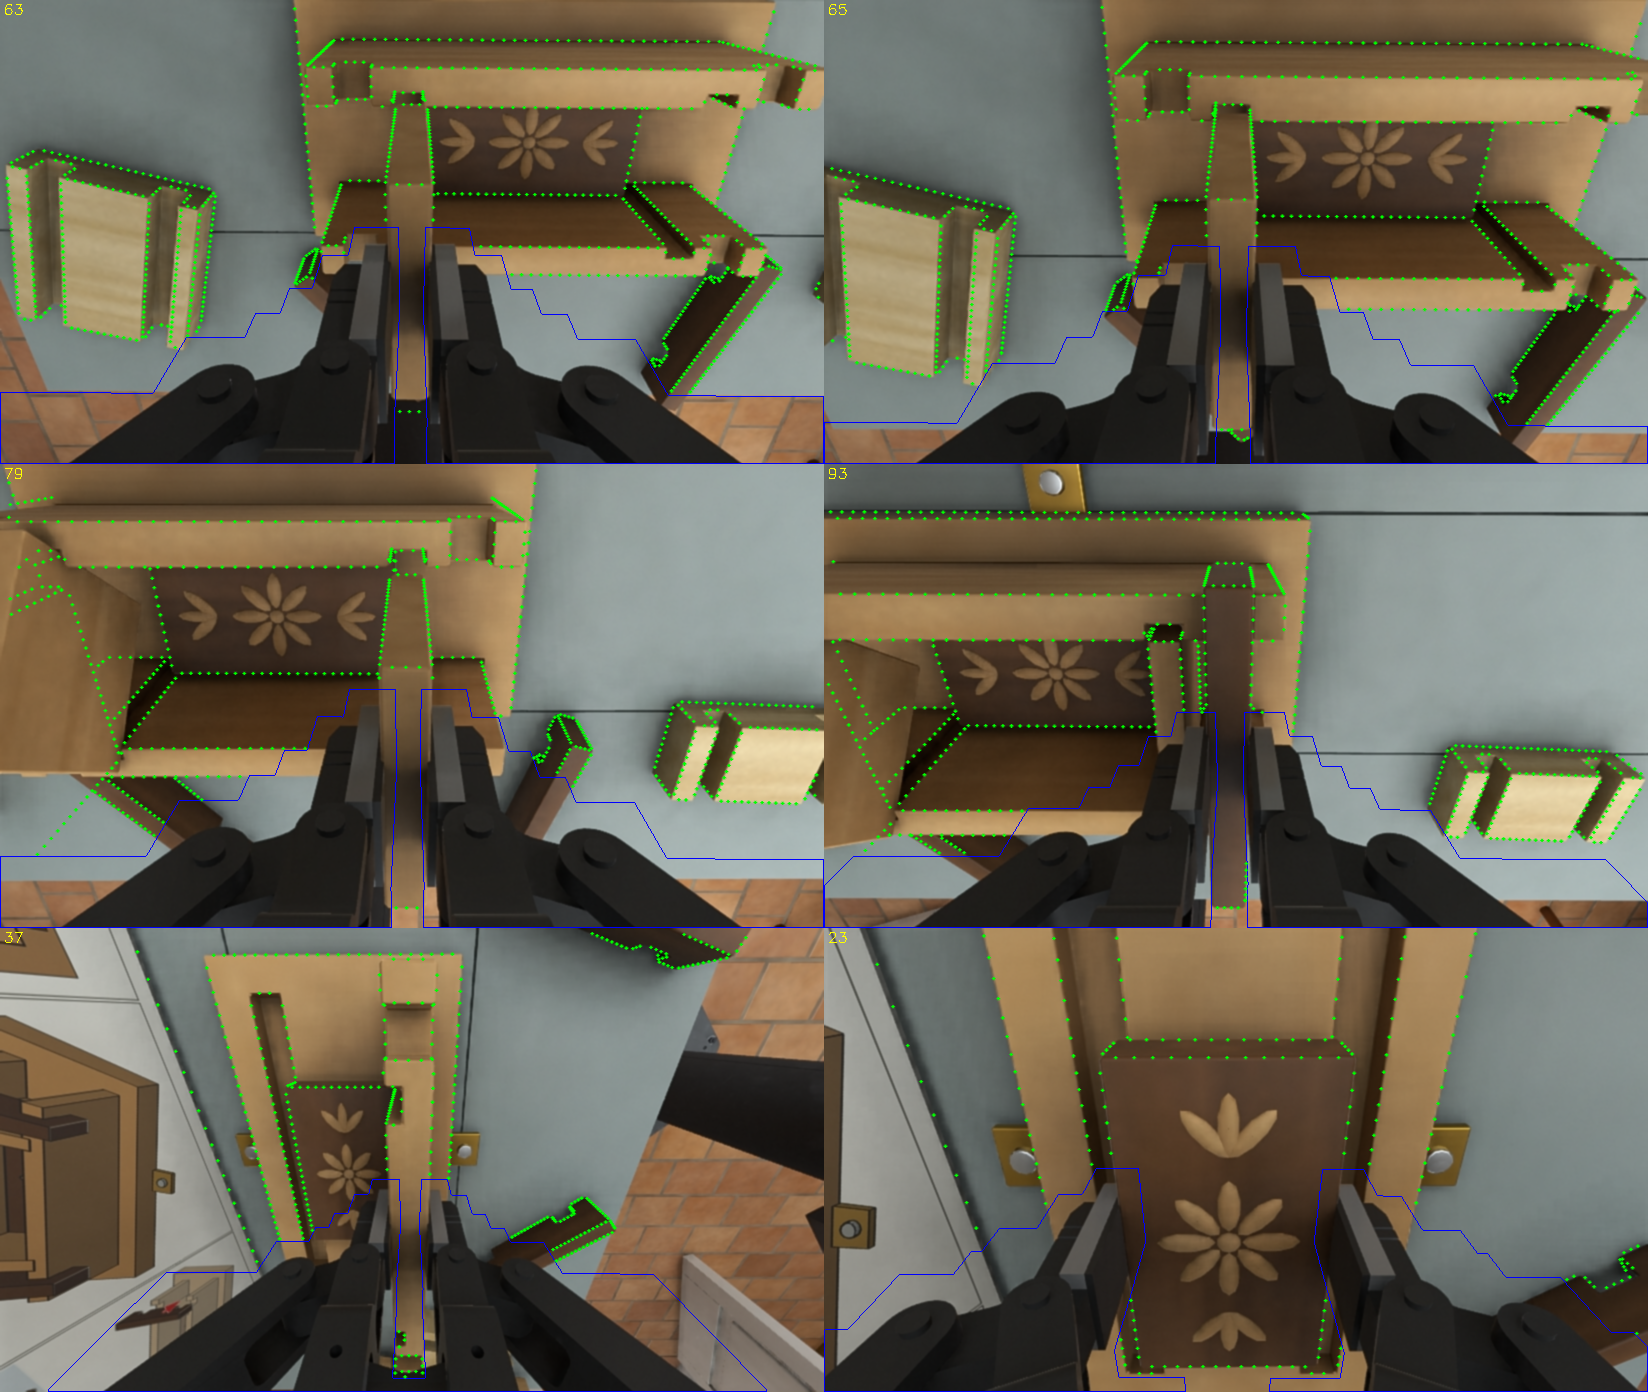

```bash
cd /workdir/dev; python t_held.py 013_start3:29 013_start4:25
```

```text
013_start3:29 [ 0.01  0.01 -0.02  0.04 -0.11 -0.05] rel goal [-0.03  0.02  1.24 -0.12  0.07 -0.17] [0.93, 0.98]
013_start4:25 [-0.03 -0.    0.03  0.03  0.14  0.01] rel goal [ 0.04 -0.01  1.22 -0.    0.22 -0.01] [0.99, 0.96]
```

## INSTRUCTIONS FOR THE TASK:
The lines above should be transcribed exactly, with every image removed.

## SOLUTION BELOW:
```bash
cd /workdir/dev; python t_held.py 013_start3:29 013_start4:25
```

```text
013_start3:29 [ 0.01  0.01 -0.02  0.04 -0.11 -0.05] rel goal [-0.03  0.02  1.24 -0.12  0.07 -0.17] [0.93, 0.98]
013_start4:25 [-0.03 -0.    0.03  0.03  0.14  0.01] rel goal [ 0.04 -0.01  1.22 -0.    0.22 -0.01] [0.99, 0.96]
```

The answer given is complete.